Dr. Stammler summoned a social worker, a therapist, and a sexual assault counselor. “Luckily the [unborn] baby was fine, but you knew the risk was significant,” she says. “We didn’t have any doubt that she was desperate.” 

The woman had fled Afghanistan with her mother and sister as well. “We got them on a flight, and made sure her husband wasn’t there for it,” Dr. Stammler says. “I wouldn’t be able to live with myself if I didn’t take that intervention. But was it the right one?”

Capt. Mir Ali, a Muslim chaplain, is one of five imams in the U.S. Air Force. He has been counseling Afghan evacuees at Ramstein Air Base.
Anna Mulrine Grobe

Capt. Mir Ali leads a call to Friday prayers as his song echoes out of loudspeakers across the tent city here. He hands out prayer rugs – some 600 were bought by the U.S. military from local vendors when the evacuees started arriving – to latecomers who are still standing in line for lunch when the services begin. 

The Afghans are “grateful, deep down, to be away from a place where they were living in fear of persecution,” he says. But they are grappling with regrets, too. Many have left home, never to return, and have family members still in Afghanistan. 

“There’s fear – whether their wives and children are alive, whether their family has access to food, shelter, and clothing. They’ve lost touch with them,” Captain Ali says. 

There’s also uncertainty about their journey from here. In early September, the Biden administration halted all flights of Afghan evacuees to the U.S. after several arrivals from Ramstein were diagnosed with the measles. Those flights have since resumed. Now the White House is hoping to speed the transfer of evacuees off bases, including through a program, announced in late October, to pair Americans with Afghan arrivals and help neighborhoods create “sponsor circles.”

The prolonged stay of the evacuees here has taxed resources. Military personnel tried to find enough space heaters to warm the tents as the cold weather approached. Unable to do that, they pushed tents together, with one heater for every two dwellings.

They have made other accommodations as well. They put Wi-Fi in the hangars, so evacuees could reach out to family back home, and trucked in rows of donated German biergarten tables and benches, along with kettles, so they could gather for tea. 

Military police patrol makeshift departure gates inside a hangar for evacuees from Afghanistan, bound for the U.S., at Ramstein Air Base in Germany on Sept. 1, 2021.
Markus Schreiber/AP

But drinking tea is something Afghans do with their families, and “though it’s a source of comfort,” Captain Ali says, “you take that familial piece away, and it’s a reminder of loss.”

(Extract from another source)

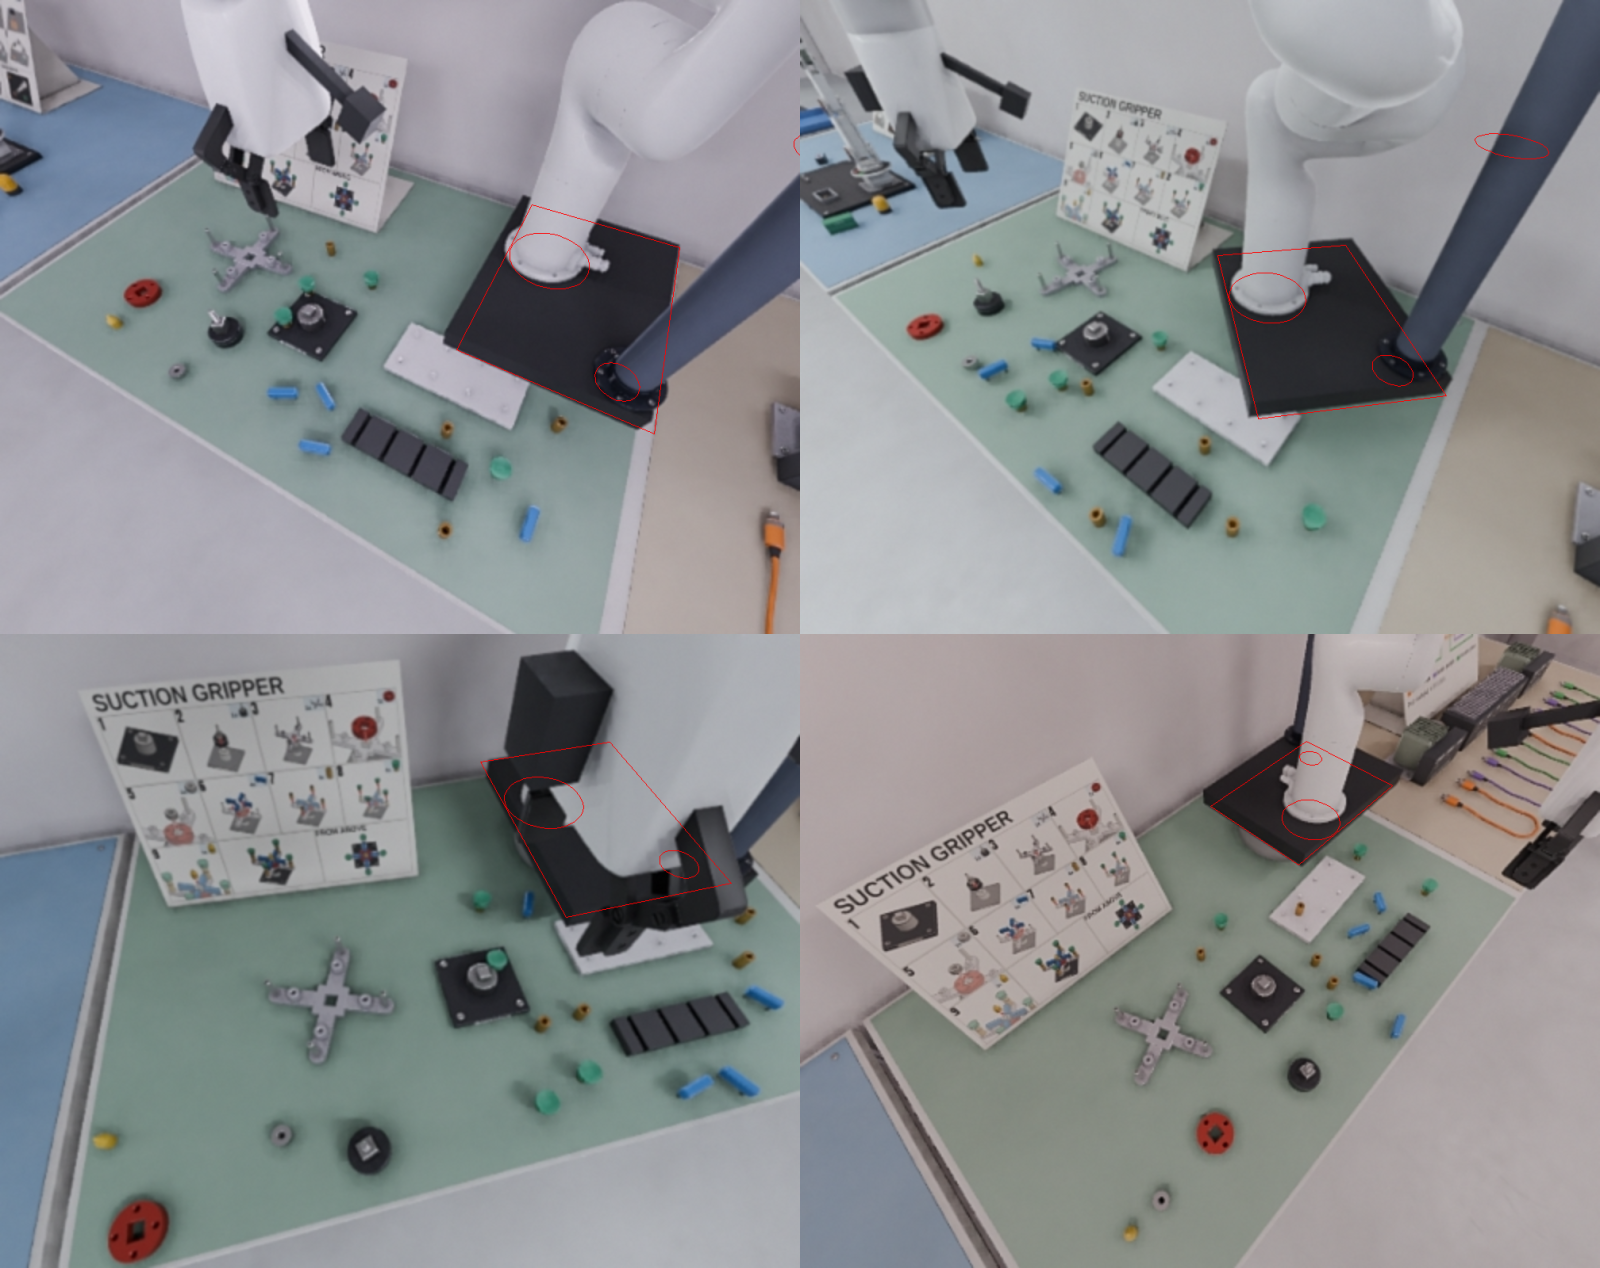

Captain Ali’s journey to Ramstein was circuitous in its own way. He enlisted in the military at age 20 after dropping out of college, “not even knowing what the role of chaplain was.” 

He’d planned on serving for four years, but after the 9/11 attacks he decided to stay in. His friends knew he was Muslim and were asking him questions about his religion – answers that he didn’t have. “That piqued my interest in learning about my faith.”

He earned a Master of Divinity at the Claremont School of Theology, a United Methodist seminary in Southern California that had a partnership with an Islamic institute.

Today he is one of only five imams in the U.S. Air Force. Having arrived at Ramstein with his family in June, he now works out of a chapel on the base that serves as a Christian church, a Jewish temple, and an Islamic mosque as he counsels the Afghan refugees. 

Following the Friday service, Captain Ali says he is thankful he was sent to the base in time to work with the new arrivals.

He is able to counsel them that, however wrenching their journey might be, they are moving forward. “God tells us that with forward motion comes progress,” he says. “I try to help them understand that this is one step towards something better – something great.”